In the remote city of Madinet el Salam, an hour from Cairo, with its wide streets resembling a modernist grid, something new is emerging and has become the new sensation on the streets of Cairo.
Mahraganat, which translates as the plural of “festival”, is a form of music difficult to place under one genre. It refers to the carnivalesque atmosphere in music which is easy to label as shaabi (local) mixed with electro, but the artists who created it do not accept such description. Mahragant, they feel, is something new and unique.
It started to develop on Youtube a few years before the revolution. With no CDs, cassettes or opportunities to be played by local radio or TV channels, they started building their reputation beyond their neighborhoods by publishing amateur home recordings via YouTube. The unknown uploaders back then resorted to band nicknames and their music gradually spread throughout the local areas of Cairo, such as Salam, Matareya, Ain Shams, and have now swept through the entire country.
Twenty-six year old DJ Sadat started his career as an individual dancing performer. Unlike groups of orchestrated dancers, Sadat’s dance was a mix of break dance along with the local one. Through his moves and flexibility, he was able to work any crowd and get them on their toes. He later met his friends, DJ Fifty, Figo and Amr 7a7a (the “7” denotes the breathy sound of Arabic letter “h”) and together they started creating the music of Mahraganat. Sadat wrote lyrics for the group at first and gradually became their star performer not just in Egypt, but also in other countries. He’s the only one who has performed in London and Paris so far.
From outside, the Mahragan world looks chaotic and unprofessional. To an extent it is indeed. The production tools used are primitive and mediocre at best. The idea of copyright is almost non-existent, to the point that it’s sometimes impossible to know who sang which song first. To counter this, DJs resort to mentioning themselves in their songs, at first and sometimes throughout the songs. Still, that does not completely prevent other artists from recycling the beats or some of the lyrics.

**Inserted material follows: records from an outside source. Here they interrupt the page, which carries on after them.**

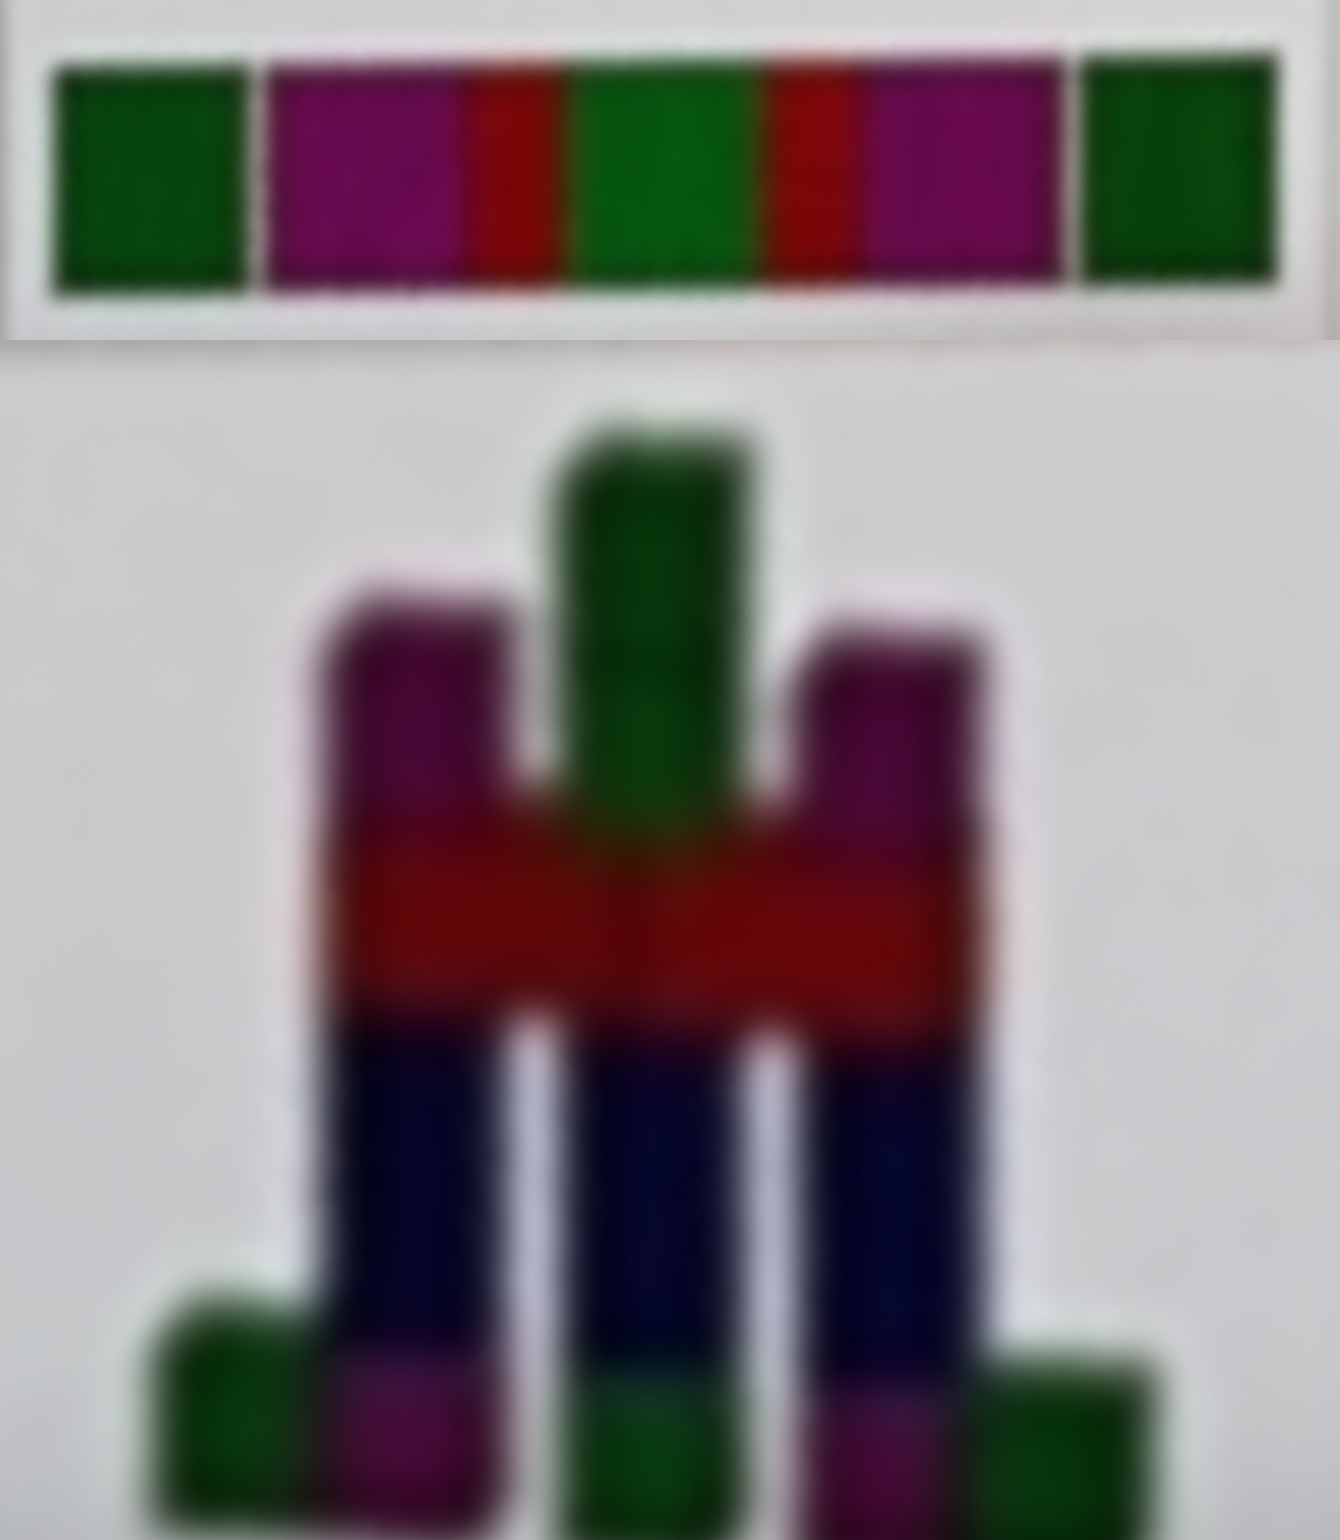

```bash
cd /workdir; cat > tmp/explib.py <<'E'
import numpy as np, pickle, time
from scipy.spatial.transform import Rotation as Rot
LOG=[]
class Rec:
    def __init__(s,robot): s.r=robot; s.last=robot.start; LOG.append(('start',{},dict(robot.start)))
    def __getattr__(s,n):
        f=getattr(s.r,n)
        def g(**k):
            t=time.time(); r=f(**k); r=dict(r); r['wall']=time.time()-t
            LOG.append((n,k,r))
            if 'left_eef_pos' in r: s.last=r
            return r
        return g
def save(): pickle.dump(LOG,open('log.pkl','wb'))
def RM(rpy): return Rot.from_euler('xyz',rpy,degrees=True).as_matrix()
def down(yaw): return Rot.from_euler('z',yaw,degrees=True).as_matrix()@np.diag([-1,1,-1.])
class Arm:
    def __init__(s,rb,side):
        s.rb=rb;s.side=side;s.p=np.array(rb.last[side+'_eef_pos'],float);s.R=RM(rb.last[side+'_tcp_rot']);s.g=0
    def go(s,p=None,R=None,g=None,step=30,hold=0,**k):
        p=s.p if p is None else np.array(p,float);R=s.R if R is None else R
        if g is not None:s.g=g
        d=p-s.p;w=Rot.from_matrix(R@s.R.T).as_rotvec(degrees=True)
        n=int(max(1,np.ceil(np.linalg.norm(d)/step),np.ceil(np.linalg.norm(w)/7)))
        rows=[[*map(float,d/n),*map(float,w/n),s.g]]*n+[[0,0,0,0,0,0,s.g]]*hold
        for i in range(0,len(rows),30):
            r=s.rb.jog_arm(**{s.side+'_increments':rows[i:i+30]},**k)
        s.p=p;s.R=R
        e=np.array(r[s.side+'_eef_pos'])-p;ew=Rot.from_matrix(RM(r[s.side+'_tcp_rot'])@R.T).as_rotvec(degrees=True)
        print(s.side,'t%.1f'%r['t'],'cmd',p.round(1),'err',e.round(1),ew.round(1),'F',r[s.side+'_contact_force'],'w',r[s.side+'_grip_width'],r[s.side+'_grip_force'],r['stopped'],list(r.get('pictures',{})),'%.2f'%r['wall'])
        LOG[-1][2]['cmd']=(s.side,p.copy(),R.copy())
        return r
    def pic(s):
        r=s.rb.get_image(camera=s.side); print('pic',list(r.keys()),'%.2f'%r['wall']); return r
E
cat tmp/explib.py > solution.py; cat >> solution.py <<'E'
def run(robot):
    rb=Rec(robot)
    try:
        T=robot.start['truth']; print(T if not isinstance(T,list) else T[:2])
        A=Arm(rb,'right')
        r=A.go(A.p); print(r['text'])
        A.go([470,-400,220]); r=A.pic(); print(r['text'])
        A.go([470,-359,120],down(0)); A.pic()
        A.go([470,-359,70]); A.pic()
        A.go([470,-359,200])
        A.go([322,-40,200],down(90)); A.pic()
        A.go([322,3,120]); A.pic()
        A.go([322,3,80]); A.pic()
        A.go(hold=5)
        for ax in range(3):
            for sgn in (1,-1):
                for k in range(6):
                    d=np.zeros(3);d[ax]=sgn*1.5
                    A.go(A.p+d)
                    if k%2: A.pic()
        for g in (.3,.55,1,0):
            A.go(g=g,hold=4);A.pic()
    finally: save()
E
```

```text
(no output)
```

In Mahragant, local slang is incorporated with heavily auto-tuned beats and rhythms. The usual anti-sentimental and ultra-local attitude of shaabi (local music) is maintained, while electrifying it with imported genres like hip-hop and techno. They sing about everything, with verses specifically showing pride and admiration of their neighbourhood (“Salam Festival” a long appraisal of Salam city, its men and women, the walls and streets, even its dirt was one of the first Mahraganat to surface.)
Such love of one’s neighbourhood extend to deeds, where Sadat continues to nurture ‘young stars’ who now look up to him. As for gratitude, he doesn’t charge residents of his neighbourhood during their weddings that he performs at and has continued living in the city of Salam.
Egypt’s social and political turmoil has created unique opportunities for this distinctive music of the popular quarters. Officials no longer have as much control over public space as they did before the revolution – which helps them perform in areas previously reserved for ‘stars’, and grow more audience among the middle and higher class. Still, a large portion of these classes patronize and look down on such music. Labeling it as music of the poor and drug addicts.
Even though Mahraganat was never intended to be political, the outbreak of the revolution affected the artists like it did the entire youth generation. Sticking to the joking attitude, they released a popular song “The People demand Five Pounds of Credit” intended to be a wordplay on the famous revolutionary chant “The people demand the downfall of the regime”. They have also released anti-SCAF (Egypt’s ruling military council during the transitional period) and have taken on President Morsi of the Muslim Brotherhood. They also continue to tackle social and daily issues, the latest being harassment with their regular wit in the song “I May Catcall, But I’ll Never Grope”
Mahraganat is yet another step on the way of attempting liberation and wandering into the new found vaccum that is ready to be filled with experiments and creativity.